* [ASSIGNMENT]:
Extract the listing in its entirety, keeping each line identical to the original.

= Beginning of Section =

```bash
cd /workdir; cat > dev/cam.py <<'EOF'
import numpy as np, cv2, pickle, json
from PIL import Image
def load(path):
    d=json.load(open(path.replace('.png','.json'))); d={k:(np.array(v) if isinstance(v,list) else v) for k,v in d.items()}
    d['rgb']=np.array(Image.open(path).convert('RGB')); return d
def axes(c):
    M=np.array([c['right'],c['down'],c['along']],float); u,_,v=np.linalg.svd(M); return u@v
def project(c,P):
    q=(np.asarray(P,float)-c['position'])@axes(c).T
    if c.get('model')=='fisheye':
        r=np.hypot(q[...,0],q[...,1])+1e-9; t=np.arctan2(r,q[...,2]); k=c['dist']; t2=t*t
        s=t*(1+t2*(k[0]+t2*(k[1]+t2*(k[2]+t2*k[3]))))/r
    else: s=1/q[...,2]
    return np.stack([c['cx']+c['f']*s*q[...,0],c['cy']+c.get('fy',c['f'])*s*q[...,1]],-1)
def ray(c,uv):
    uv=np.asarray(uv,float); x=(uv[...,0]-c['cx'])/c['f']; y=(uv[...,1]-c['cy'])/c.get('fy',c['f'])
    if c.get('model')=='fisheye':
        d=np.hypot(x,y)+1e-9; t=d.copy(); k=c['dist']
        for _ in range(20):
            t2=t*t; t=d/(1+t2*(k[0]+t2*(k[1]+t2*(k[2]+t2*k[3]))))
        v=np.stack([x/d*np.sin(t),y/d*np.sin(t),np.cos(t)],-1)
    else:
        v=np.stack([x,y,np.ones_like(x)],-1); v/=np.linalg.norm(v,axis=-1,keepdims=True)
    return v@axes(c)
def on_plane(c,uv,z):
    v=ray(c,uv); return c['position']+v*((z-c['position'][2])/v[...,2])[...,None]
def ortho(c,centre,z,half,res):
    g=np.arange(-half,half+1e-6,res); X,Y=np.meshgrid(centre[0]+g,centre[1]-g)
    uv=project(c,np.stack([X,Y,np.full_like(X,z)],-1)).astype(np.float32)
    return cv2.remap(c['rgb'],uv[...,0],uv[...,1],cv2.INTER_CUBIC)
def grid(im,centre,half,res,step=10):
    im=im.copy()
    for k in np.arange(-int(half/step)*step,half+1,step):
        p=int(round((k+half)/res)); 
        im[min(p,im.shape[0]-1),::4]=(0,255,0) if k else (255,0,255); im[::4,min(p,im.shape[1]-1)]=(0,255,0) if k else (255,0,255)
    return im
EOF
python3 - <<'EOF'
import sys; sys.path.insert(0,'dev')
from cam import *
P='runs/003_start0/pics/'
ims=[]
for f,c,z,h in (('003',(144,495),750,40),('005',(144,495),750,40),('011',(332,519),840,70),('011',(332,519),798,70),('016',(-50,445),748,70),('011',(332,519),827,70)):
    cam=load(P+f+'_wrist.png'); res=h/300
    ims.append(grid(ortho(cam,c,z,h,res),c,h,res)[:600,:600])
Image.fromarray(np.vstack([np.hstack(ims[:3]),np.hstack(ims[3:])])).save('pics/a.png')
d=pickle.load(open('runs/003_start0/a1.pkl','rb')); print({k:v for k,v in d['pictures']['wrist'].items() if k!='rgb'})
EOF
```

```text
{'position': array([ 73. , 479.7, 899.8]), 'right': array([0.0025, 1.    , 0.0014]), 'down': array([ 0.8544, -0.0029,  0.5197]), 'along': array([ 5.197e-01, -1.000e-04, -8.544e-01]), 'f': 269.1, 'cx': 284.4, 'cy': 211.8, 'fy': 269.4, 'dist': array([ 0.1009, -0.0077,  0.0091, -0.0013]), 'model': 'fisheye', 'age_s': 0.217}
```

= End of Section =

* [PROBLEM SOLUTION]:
```bash
cd /workdir; cat > dev/cam.py <<'EOF'
import numpy as np, cv2, pickle, json
from PIL import Image
def load(path):
    d=json.load(open(path.replace('.png','.json'))); d={k:(np.array(v) if isinstance(v,list) else v) for k,v in d.items()}
    d['rgb']=np.array(Image.open(path).convert('RGB')); return d
def axes(c):
    M=np.array([c['right'],c['down'],c['along']],float); u,_,v=np.linalg.svd(M); return u@v
def project(c,P):
    q=(np.asarray(P,float)-c['position'])@axes(c).T
    if c.get('model')=='fisheye':
        r=np.hypot(q[...,0],q[...,1])+1e-9; t=np.arctan2(r,q[...,2]); k=c['dist']; t2=t*t
        s=t*(1+t2*(k[0]+t2*(k[1]+t2*(k[2]+t2*k[3]))))/r
    else: s=1/q[...,2]
    return np.stack([c['cx']+c['f']*s*q[...,0],c['cy']+c.get('fy',c['f'])*s*q[...,1]],-1)
def ray(c,uv):
    uv=np.asarray(uv,float); x=(uv[...,0]-c['cx'])/c['f']; y=(uv[...,1]-c['cy'])/c.get('fy',c['f'])
    if c.get('model')=='fisheye':
        d=np.hypot(x,y)+1e-9; t=d.copy(); k=c['dist']
        for _ in range(20):
            t2=t*t; t=d/(1+t2*(k[0]+t2*(k[1]+t2*(k[2]+t2*k[3]))))
        v=np.stack([x/d*np.sin(t),y/d*np.sin(t),np.cos(t)],-1)
    else:
        v=np.stack([x,y,np.ones_like(x)],-1); v/=np.linalg.norm(v,axis=-1,keepdims=True)
    return v@axes(c)
def on_plane(c,uv,z):
    v=ray(c,uv); return c['position']+v*((z-c['position'][2])/v[...,2])[...,None]
def ortho(c,centre,z,half,res):
    g=np.arange(-half,half+1e-6,res); X,Y=np.meshgrid(centre[0]+g,centre[1]-g)
    uv=project(c,np.stack([X,Y,np.full_like(X,z)],-1)).astype(np.float32)
    return cv2.remap(c['rgb'],uv[...,0],uv[...,1],cv2.INTER_CUBIC)
def grid(im,centre,half,res,step=10):
    im=im.copy()
    for k in np.arange(-int(half/step)*step,half+1,step):
        p=int(round((k+half)/res)); 
        im[min(p,im.shape[0]-1),::4]=(0,255,0) if k else (255,0,255); im[::4,min(p,im.shape[1]-1)]=(0,255,0) if k else (255,0,255)
    return im
EOF
python3 - <<'EOF'
import sys; sys.path.insert(0,'dev')
from cam import *
P='runs/003_start0/pics/'
ims=[]
for f,c,z,h in (('003',(144,495),750,40),('005',(144,495),750,40),('011',(332,519),840,70),('011',(332,519),798,70),('016',(-50,445),748,70),('011',(332,519),827,70)):
    cam=load(P+f+'_wrist.png'); res=h/300
    ims.append(grid(ortho(cam,c,z,h,res),c,h,res)[:600,:600])
Image.fromarray(np.vstack([np.hstack(ims[:3]),np.hstack(ims[3:])])).save('pics/a.png')
d=pickle.load(open('runs/003_start0/a1.pkl','rb')); print({k:v for k,v in d['pictures']['wrist'].items() if k!='rgb'})
EOF
```

```text
{'position': array([ 73. , 479.7, 899.8]), 'right': array([0.0025, 1.    , 0.0014]), 'down': array([ 0.8544, -0.0029,  0.5197]), 'along': array([ 5.197e-01, -1.000e-04, -8.544e-01]), 'f': 269.1, 'cx': 284.4, 'cy': 211.8, 'fy': 269.4, 'dist': array([ 0.1009, -0.0077,  0.0091, -0.0013]), 'model': 'fisheye', 'age_s': 0.217}
```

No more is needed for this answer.